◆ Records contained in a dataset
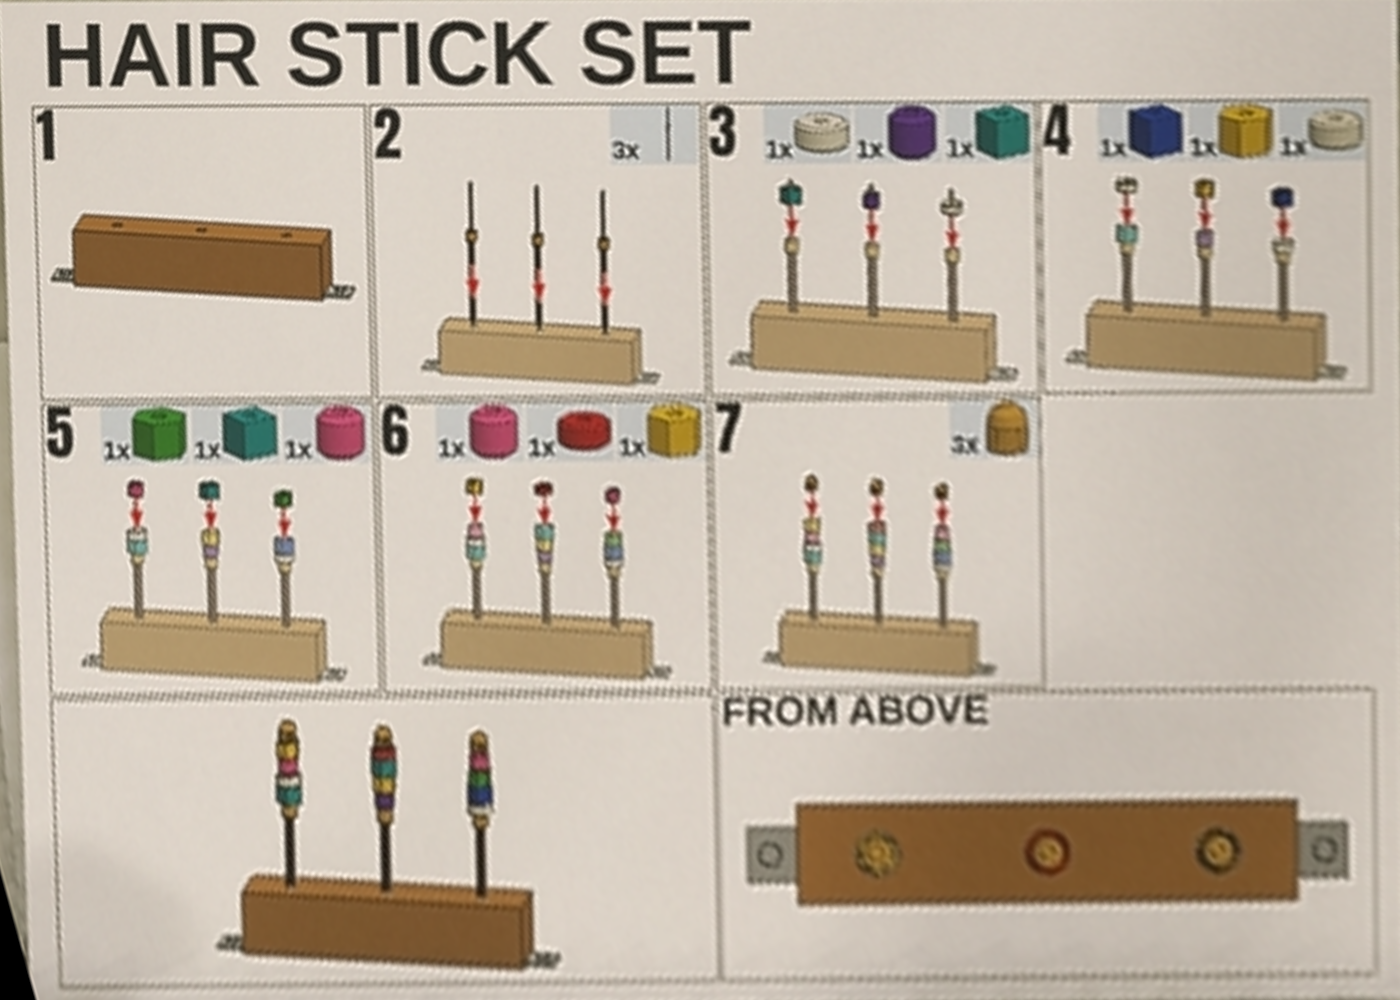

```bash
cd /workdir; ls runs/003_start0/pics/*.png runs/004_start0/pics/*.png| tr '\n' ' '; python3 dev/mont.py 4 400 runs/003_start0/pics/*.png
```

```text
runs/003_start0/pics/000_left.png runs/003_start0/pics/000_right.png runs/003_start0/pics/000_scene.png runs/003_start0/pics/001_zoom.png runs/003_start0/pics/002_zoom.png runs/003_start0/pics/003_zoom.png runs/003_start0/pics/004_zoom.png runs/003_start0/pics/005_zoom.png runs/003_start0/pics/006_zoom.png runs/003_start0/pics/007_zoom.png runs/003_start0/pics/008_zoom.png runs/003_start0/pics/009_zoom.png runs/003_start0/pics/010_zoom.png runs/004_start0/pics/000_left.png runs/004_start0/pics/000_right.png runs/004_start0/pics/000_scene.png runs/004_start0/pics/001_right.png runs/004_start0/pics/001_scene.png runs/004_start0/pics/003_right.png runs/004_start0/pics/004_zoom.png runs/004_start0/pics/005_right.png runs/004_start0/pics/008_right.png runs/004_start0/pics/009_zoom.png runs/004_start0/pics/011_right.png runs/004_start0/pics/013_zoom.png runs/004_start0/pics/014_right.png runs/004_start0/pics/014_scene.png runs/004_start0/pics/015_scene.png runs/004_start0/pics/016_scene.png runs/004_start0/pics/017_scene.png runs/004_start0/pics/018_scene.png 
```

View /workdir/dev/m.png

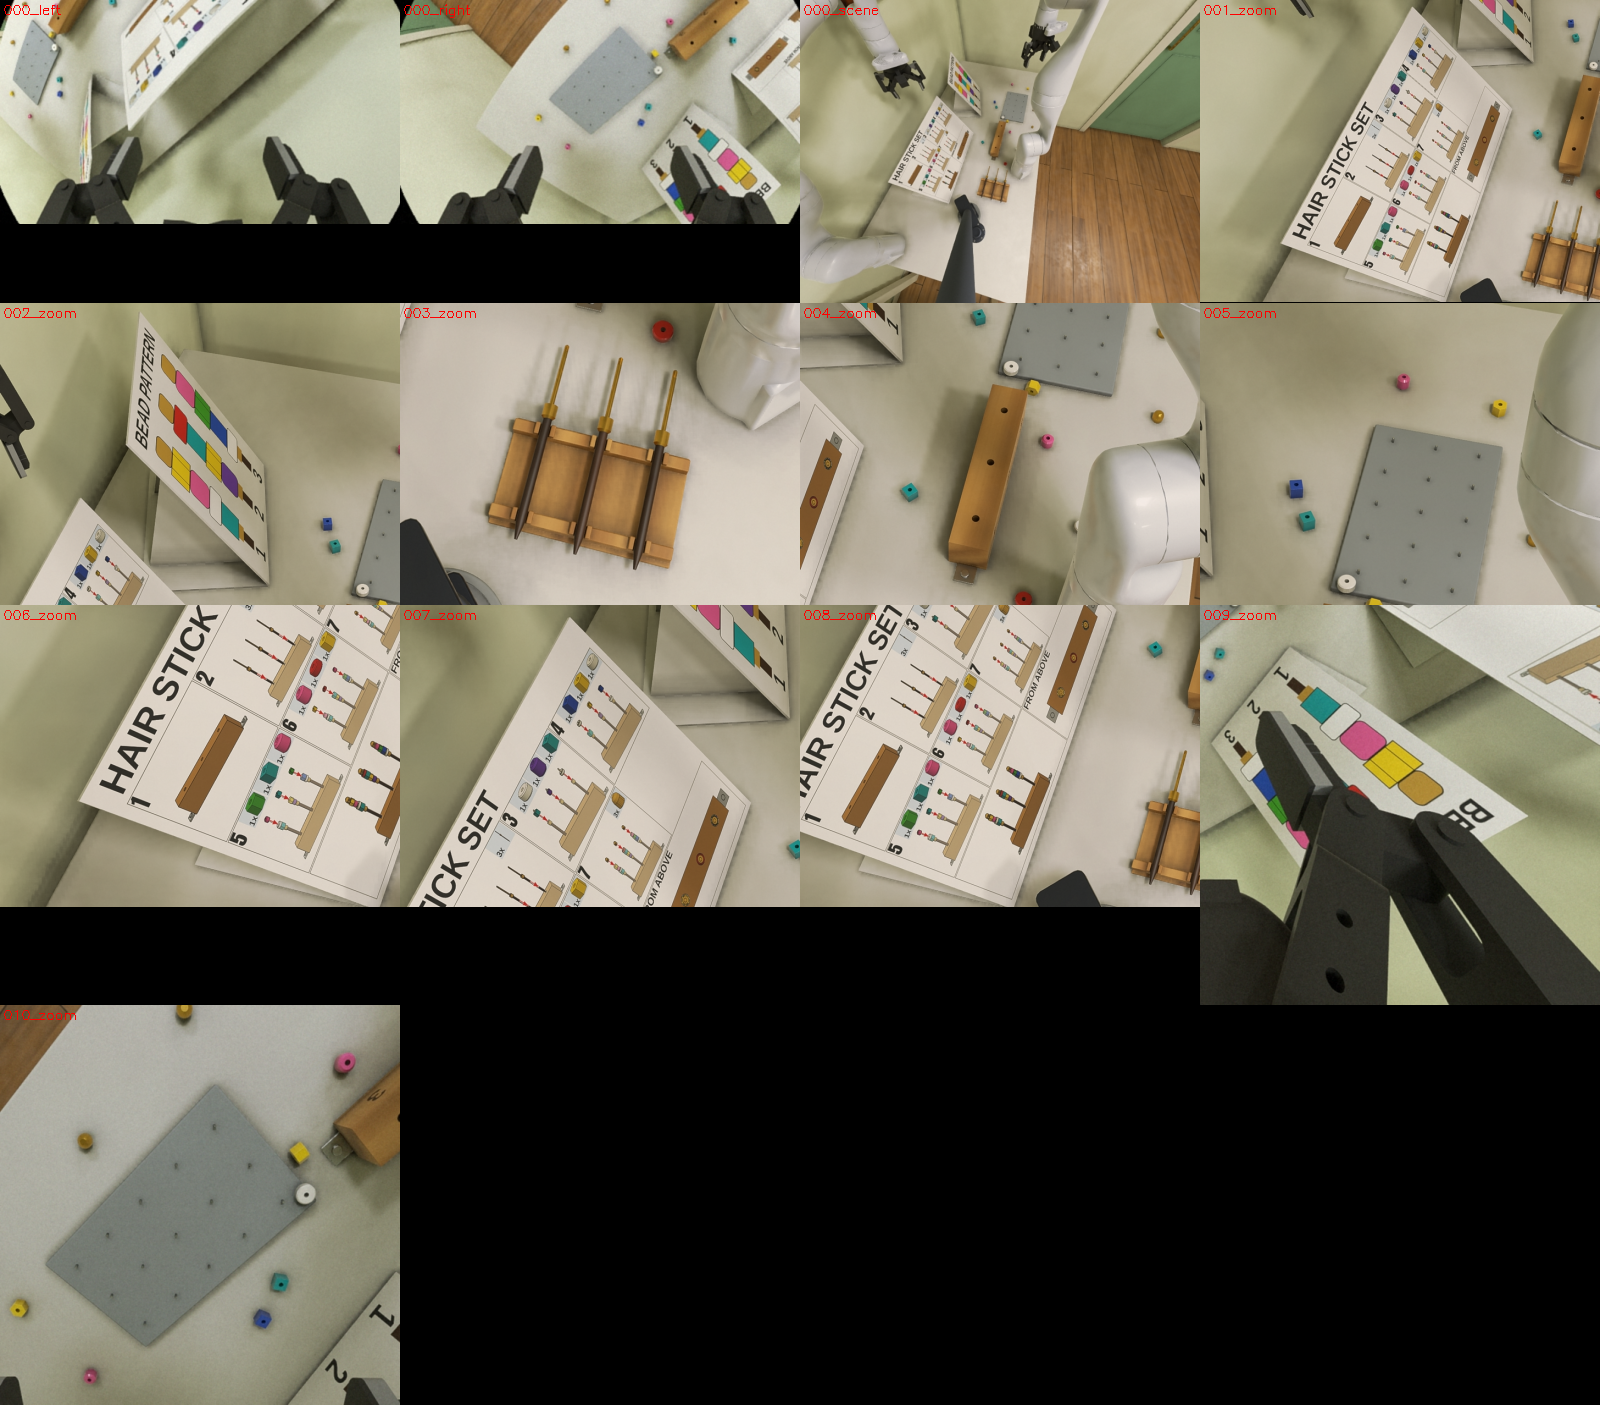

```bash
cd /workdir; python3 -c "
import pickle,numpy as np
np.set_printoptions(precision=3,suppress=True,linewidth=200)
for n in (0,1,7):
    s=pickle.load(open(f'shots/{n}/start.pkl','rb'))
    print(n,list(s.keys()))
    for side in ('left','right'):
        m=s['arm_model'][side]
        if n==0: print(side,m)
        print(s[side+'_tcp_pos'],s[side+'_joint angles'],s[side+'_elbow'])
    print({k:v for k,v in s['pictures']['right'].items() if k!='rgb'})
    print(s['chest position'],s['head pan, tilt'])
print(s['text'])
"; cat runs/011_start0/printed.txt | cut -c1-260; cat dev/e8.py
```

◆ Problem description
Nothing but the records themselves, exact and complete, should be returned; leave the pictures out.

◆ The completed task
```bash
cd /workdir; ls runs/003_start0/pics/*.png runs/004_start0/pics/*.png| tr '\n' ' '; python3 dev/mont.py 4 400 runs/003_start0/pics/*.png
```

```text
runs/003_start0/pics/000_left.png runs/003_start0/pics/000_right.png runs/003_start0/pics/000_scene.png runs/003_start0/pics/001_zoom.png runs/003_start0/pics/002_zoom.png runs/003_start0/pics/003_zoom.png runs/003_start0/pics/004_zoom.png runs/003_start0/pics/005_zoom.png runs/003_start0/pics/006_zoom.png runs/003_start0/pics/007_zoom.png runs/003_start0/pics/008_zoom.png runs/003_start0/pics/009_zoom.png runs/003_start0/pics/010_zoom.png runs/004_start0/pics/000_left.png runs/004_start0/pics/000_right.png runs/004_start0/pics/000_scene.png runs/004_start0/pics/001_right.png runs/004_start0/pics/001_scene.png runs/004_start0/pics/003_right.png runs/004_start0/pics/004_zoom.png runs/004_start0/pics/005_right.png runs/004_start0/pics/008_right.png runs/004_start0/pics/009_zoom.png runs/004_start0/pics/011_right.png runs/004_start0/pics/013_zoom.png runs/004_start0/pics/014_right.png runs/004_start0/pics/014_scene.png runs/004_start0/pics/015_scene.png runs/004_start0/pics/016_scene.png runs/004_start0/pics/017_scene.png runs/004_start0/pics/018_scene.png 
```

View /workdir/dev/m.png


```bash
cd /workdir; python3 -c "
import pickle,numpy as np
np.set_printoptions(precision=3,suppress=True,linewidth=200)
for n in (0,1,7):
    s=pickle.load(open(f'shots/{n}/start.pkl','rb'))
    print(n,list(s.keys()))
    for side in ('left','right'):
        m=s['arm_model'][side]
        if n==0: print(side,m)
        print(s[side+'_tcp_pos'],s[side+'_joint angles'],s[side+'_elbow'])
    print({k:v for k,v in s['pictures']['right'].items() if k!='rgb'})
    print(s['chest position'],s['head pan, tilt'])
print(s['text'])
"; cat runs/011_start0/printed.txt | cut -c1-260; cat dev/e8.py
```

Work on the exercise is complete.